Global investors appear to be shunning emerging markets. This is true not only for “hot money” flows in financial markets in recent weeks, but also for longer-term foreign direct investment (FDI) flows. Emerging markets account for their lowest-ever share of positions on this year’s A.T. Kearney FDI Confidence Index. Investors we surveyed are instead laser focused on opportunities in developed markets. But this focus is misplaced. Emerging markets present compelling investment opportunities in the current environment—if you know where to look.
Economic and demographic trends highlight the long-term FDI opportunities in emerging markets. Although economic growth in both developed and emerging markets has accelerated recently, developed markets are expected to slow again after this year. In contrast, emerging markets will keep accelerating. And, longer term, populations in emerging markets will continue to expand—providing both a growing labor force and increasing numbers of consumers—while developed market populations will stagnate or contract.
Investors seem to recognize these strengths. While 37 percent of investors plan to maintain their current emerging market investments, 44 percent report that they are seeking new investment opportunities in emerging markets. Notably, this is higher than the 40 percent seeking new opportunities in developed markets. It is clear therefore that investors are broadly interested in investing in emerging markets.
But only four emerging markets make it onto the list of the top 25 markets for investor intentions over the next three years: China, India, Mexico and Brazil. This suggests that, beyond the largest most obvious economies, investors do not agree on which of the dozens of emerging markets present the most promising opportunities. This may in part be due to risk aversion thanks to nearly a decade of sub-par global economic growth and rising geopolitical tensions. But it also seems like investors are facing a choice paradox.

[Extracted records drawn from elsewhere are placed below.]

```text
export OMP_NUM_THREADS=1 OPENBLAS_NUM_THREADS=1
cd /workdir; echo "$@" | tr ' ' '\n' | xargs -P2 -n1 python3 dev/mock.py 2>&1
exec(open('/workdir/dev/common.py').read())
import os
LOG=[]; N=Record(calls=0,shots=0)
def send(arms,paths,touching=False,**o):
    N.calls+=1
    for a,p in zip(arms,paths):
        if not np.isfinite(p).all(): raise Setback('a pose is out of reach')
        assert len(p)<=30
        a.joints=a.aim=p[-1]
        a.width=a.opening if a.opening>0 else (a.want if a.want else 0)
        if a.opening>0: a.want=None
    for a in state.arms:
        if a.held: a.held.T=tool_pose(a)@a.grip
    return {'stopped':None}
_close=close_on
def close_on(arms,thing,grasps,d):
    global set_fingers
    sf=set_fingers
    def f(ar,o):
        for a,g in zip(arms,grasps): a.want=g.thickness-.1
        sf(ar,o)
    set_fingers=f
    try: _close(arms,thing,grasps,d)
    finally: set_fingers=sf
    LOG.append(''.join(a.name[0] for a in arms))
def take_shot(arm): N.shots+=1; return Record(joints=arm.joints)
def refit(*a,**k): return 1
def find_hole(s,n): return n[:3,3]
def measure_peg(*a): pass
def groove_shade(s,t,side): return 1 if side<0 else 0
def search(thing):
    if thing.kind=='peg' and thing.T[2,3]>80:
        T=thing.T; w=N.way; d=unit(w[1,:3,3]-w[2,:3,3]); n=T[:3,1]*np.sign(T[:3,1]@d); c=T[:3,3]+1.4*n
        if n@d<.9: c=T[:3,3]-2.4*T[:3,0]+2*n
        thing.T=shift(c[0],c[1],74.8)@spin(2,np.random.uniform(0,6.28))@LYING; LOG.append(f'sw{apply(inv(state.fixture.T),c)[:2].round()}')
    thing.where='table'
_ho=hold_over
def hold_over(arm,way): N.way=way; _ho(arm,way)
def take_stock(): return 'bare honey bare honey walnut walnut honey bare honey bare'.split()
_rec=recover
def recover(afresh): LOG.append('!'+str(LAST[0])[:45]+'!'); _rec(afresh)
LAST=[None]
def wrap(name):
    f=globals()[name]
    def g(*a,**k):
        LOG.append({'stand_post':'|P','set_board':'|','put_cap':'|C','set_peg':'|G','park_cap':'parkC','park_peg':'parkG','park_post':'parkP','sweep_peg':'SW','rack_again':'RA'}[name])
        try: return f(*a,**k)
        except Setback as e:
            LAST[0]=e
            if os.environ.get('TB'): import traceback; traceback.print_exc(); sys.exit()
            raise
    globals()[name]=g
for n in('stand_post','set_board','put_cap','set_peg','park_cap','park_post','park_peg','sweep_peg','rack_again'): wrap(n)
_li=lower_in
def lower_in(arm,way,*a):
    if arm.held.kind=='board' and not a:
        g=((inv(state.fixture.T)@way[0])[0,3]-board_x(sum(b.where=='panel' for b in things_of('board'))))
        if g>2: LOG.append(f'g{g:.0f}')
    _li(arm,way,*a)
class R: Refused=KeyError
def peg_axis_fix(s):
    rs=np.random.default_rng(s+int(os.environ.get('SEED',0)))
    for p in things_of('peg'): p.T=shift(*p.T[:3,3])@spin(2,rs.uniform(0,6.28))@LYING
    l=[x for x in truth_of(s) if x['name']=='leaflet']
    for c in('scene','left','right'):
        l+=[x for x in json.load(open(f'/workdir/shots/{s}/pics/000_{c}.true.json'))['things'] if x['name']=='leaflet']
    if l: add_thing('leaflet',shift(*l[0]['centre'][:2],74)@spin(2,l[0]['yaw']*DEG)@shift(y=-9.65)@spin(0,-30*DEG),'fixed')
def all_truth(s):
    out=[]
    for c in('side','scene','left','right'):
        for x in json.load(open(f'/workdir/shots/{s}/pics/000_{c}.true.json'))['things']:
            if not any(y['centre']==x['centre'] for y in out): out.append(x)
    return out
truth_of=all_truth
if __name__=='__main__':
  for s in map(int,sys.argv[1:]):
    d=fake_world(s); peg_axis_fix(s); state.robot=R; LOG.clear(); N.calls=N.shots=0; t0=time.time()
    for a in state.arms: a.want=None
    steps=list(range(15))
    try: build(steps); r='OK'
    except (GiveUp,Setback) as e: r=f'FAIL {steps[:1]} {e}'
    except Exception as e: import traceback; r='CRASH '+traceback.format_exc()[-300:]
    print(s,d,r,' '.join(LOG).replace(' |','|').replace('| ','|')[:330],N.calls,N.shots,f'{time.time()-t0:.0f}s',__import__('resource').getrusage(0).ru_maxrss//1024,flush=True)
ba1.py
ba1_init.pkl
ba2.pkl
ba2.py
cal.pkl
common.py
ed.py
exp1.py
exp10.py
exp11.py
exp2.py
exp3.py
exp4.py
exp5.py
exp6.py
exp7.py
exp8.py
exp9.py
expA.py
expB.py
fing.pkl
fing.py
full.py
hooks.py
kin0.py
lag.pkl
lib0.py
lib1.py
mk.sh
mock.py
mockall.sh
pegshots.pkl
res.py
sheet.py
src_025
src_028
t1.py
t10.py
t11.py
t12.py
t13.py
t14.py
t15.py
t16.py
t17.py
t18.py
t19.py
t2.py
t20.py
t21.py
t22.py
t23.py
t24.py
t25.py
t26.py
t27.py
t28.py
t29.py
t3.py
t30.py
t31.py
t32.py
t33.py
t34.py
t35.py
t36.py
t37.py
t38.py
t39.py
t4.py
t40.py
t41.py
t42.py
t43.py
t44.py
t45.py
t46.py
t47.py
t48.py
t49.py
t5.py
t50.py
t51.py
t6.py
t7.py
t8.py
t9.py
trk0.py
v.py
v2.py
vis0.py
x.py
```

Which other emerging markets should be on investors’ radar? A high-level regional analysis of the top factors that investors tell us they consider when choosing where to invest reveals 14 emerging markets that are worth a second look.
Regulatory transparency and lack of corruption is the most important factor that investors considering when choosing to make their investments. It is therefore not surprising that developed markets dominate the FDI Confidence Index this year. But many emerging markets also have relatively transparent and business-friendly regulatory environments. Eastern Europe is the region that on average performs best on regulatory quality in the World Bank’s Worldwide Governance Indicators. Poland and Georgia are particularly strong on this measure—and they also lead the region on control of corruption.
The second most cited factor that investors consider when choosing where to invest is tax rates and ease of tax payment. One region that stands out in this regard is the Middle East and North Africa. The average time to pay taxes is the lowest of any emerging market region, according to data from the World Bank’s Doing Business indicators. And average tax rates are also low. The standout performers in the region are Qatar, Saudi Arabia, and the United Arab Emirates.
Investors also point to cost of labor as an important consideration. Although many emerging markets are competitive on this measure, two regions stand out. The first is Sub-Saharan Africa, which has the lowest per unit labor costs and the strongest labor force growth projections of any region in the world. Investors should take into account labor productivity as well as cost when choosing where to invest, though. Of the region’s largest economies, those with the strongest growth in output per worker over the past five years according to the International Labour Organization are Ethiopia, Tanzania, and the Democratic Republic of the Congo.
The second missing region on this year’s FDI Confidence Index to explore for labor cost considerations is Southeast Asia. While labor costs are higher than in Sub-Saharan Africa, these markets’ proximity to China and their integration in the Chinese value chain makes them attractive for FDI—particularly as labor costs within China continue to rise. Among the most competitive economies in the region on labor cost are the Philippines, Vietnam, Laos, and Cambodia.
Security is the final factor that rises to top of investors’ calculations this year. While many emerging markets are more secure today than in past decades, the region with the highest average score on the World Bank’s political stability and absence of violence indicator is Latin America. And, perhaps more so than for any of the other three factors, an economy’s neighborhood matters when it comes to its security environment. Chile and Argentina score the highest on this measure among the eight economies that account for more than 90 percent of the region’s output.
With so many investors focused on a small number of developed markets, competition is likely to be fierce and investment returns may not live up to expectations—particularly as economic growth cools. In contrast, many emerging markets that present compelling opportunities for FDI appear to be getting overlooked. Investors should take a second look at the emerging markets space for specific economies that fit the criteria they use in their FDI decisions. Long-term investments in strongly-performing emerging markets could provide companies with an opportunity to differentiate themselves from their competitors while simultaneously diversifying their sources of future growth.
Courtney Rickert McCaffrey manages thought leadership for A.T. Kearney’s Global Business Policy Council and is an author of the 2018 A.T. Kearney FDI Confidence Index.